Polemik Ijazah Jokowi Belum Usai, Gibran Digugat Soal Ijazah: Diminta Bayar Ganti Rugi Rp125 Triliun!

- Kamis, 04 September 2025 | 07:15 WIB
Polemik Ijazah Jokowi Belum Usai, Gibran Digugat Soal Ijazah: Diminta Bayar Ganti Rugi Rp125 Triliun!

PARADAPOS.COM - Wakil Presiden Gibran Rakabuming Raka dan Komisi Pemilihan Umum (KPU) digugat ganti rugi senilai Rp 125 triliun.


Gugatan ini diajukan oleh seorang warga sipil bernama Subhan pada Jumat (29/8/2025).


“Menghukum Para Tergugat secara tanggung renteng membayar kerugian materiil dan immateriil kepada Penggugat dan seluruh Warga Negara Indonesia sebesar Rp 125 triliun dan Rp 10 juta dan disetorkan ke kas negara,” tulis isi petitum.

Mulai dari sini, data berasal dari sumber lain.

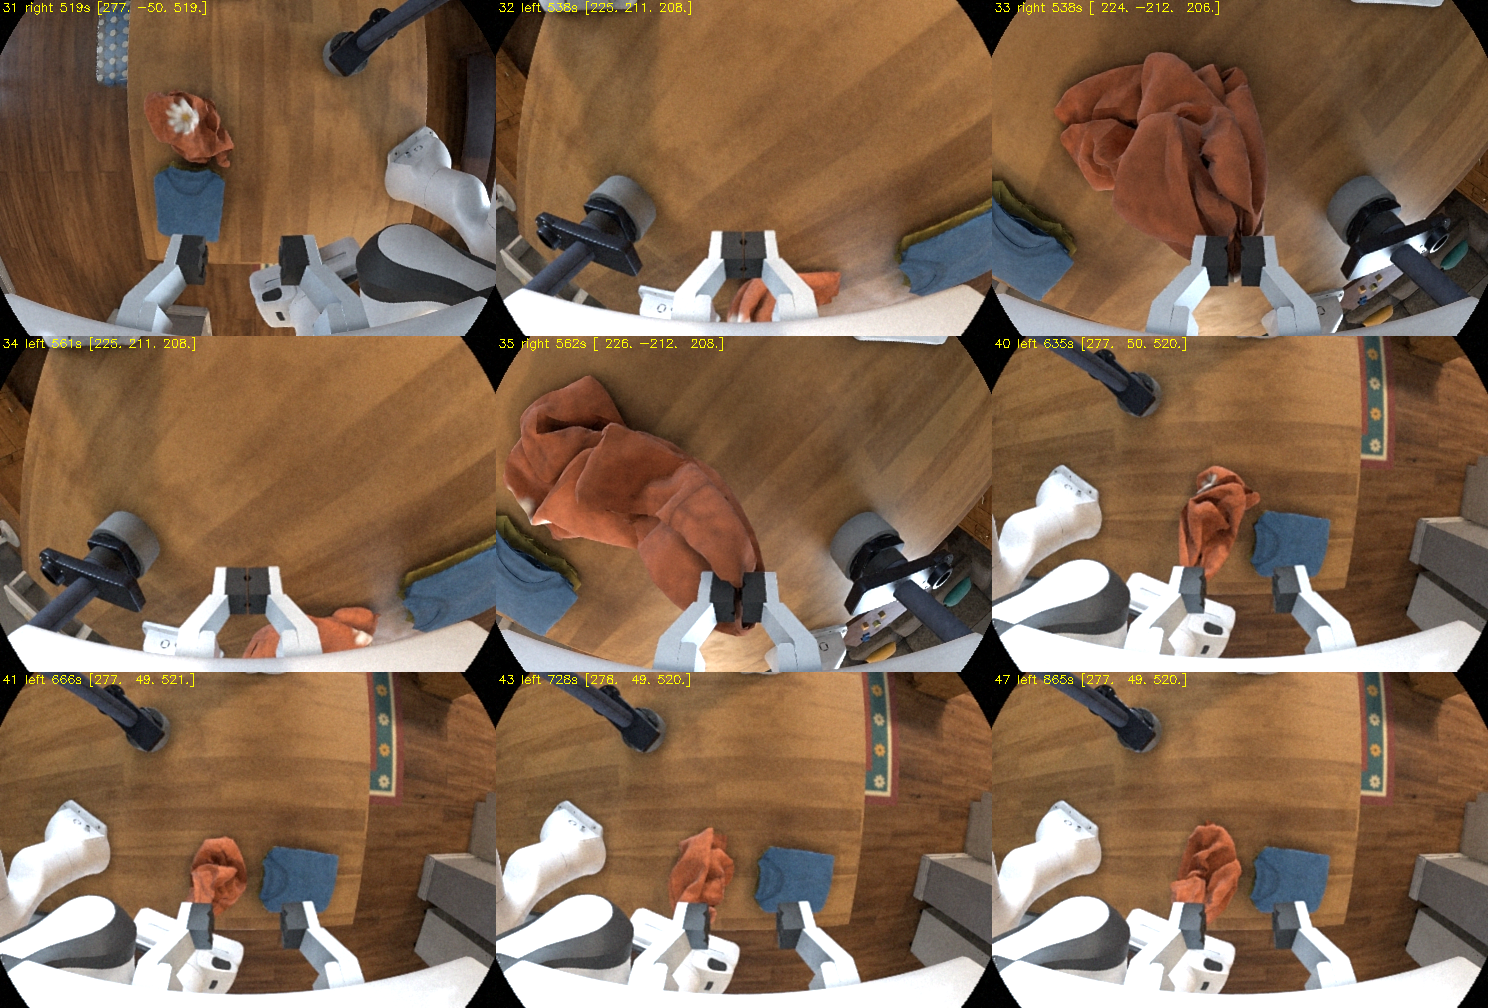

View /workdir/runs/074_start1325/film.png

Lalu, apa saja fakta yang bergulir tentang gugatan terhadap Gibran ini? 


1. Persoalkan ijazah SMA


Subhan menjelaskan ia menggugat Gibran karena syarat pendidikan SMA anak sulung dari Presiden ke-7 RI, Joko Widodo (Jokowi) itu tidak memenuhi syarat dalam pendaftaran calon wakil presiden (Cawapres) pada Pilpres lalu.


“Syarat menjadi Cawapres tidak terpenuhi. Gibran tidak pernah sekolah SMA sederajat yang diselenggarakan berdasarkan hukum RI,” ujar Subhan.


Berdasarkan informasi yang diunggah KPU pada laman infopemilu.kpu.go.id, Gibran diketahui menamatkan pendidikan setara SMA di dua tempat, yaitu Orchid Park Secondary School Singapore pada tahun 2002-2004 dan UTS Insearch Sydney, Australia pada tahun 2004-2007.


Subhan mengatakan, gugatannya ini merujuk pada definisi SLTA atau SMA yang disebutkan dalam UU Pemilu yang menurutnya merujuk pada sekolah di Indonesia.


Jadi, ia bersikukuh bahwa Cawapres Indonesia hanya boleh mengenyam pendidikan SLTA atau SMA di dalam negeri.


Dan hal itu, disebutnya sebagai syarat menjadi Cawapres Indonesia.


“Karena di UU Pemilu itu disyaratkan, presiden dan wakil presiden itu harus minimum tamat SLTA atau sederajat,” kata Subhan.


2. KPU dianggap tidak berwenang tentukan dua sekolah setara SMA


Tahu bahwa Gibran selama pendidikan setara SMA tidak di dalam negeri, Subhan menegaskan, KPU tidak berwenang untuk menentukan dua institusi tersebut setara dengan SMA di dalam negeri.


Menurutnya, meskipun institusi di luar negeri itu setara SMA, UU Pemilu saat ini tegas menyebutkan kalau syarat Presiden dan Wakil Presiden adalah tamatan SLTA, SMA, atau sederajat.


“Meski (institusi luar negeri) setara (SMA), di UU enggak mengamanatkan itu. Amanatnya tamat riwayat SLTA atau SMA, hanya itu,” kata Subhan.


“Ini pure hukum, ini kita uji di pengadilan. Apakah boleh KPU menafsirkan pendidikan sederajat dengan pendidikan di luar negeri,” lanjut dia.


3. Pernah gugat ke PTUN


Sebelum menggugat ke PN Jakarta Pusat, Subhan mengaku pernah melayangkan gugatan serupa ke Pengadilan Tata Usaha Negara (PTUN) DKI Jakarta.


Tapi, saat itu, gugatannya tidak diterima karena PTUN merasa sudah kehabisan waktu untuk memproses gugatan terkait pencalonan Gibran.


“Penetapan dismissal. Karena dari segi waktu PTUN Jakarta tidak lagi berwenang memeriksa sengketa berkaitan dengan surat penetapan KPU berkaitan dengan penetapan paslon capres cawapres makanya gugatan penggugat tidak diterima, begitu ya,” kata Presenter Kompas TV Frisca Clarissa saat membacakan penetapan PTUN yang ditunjukkan Subhan.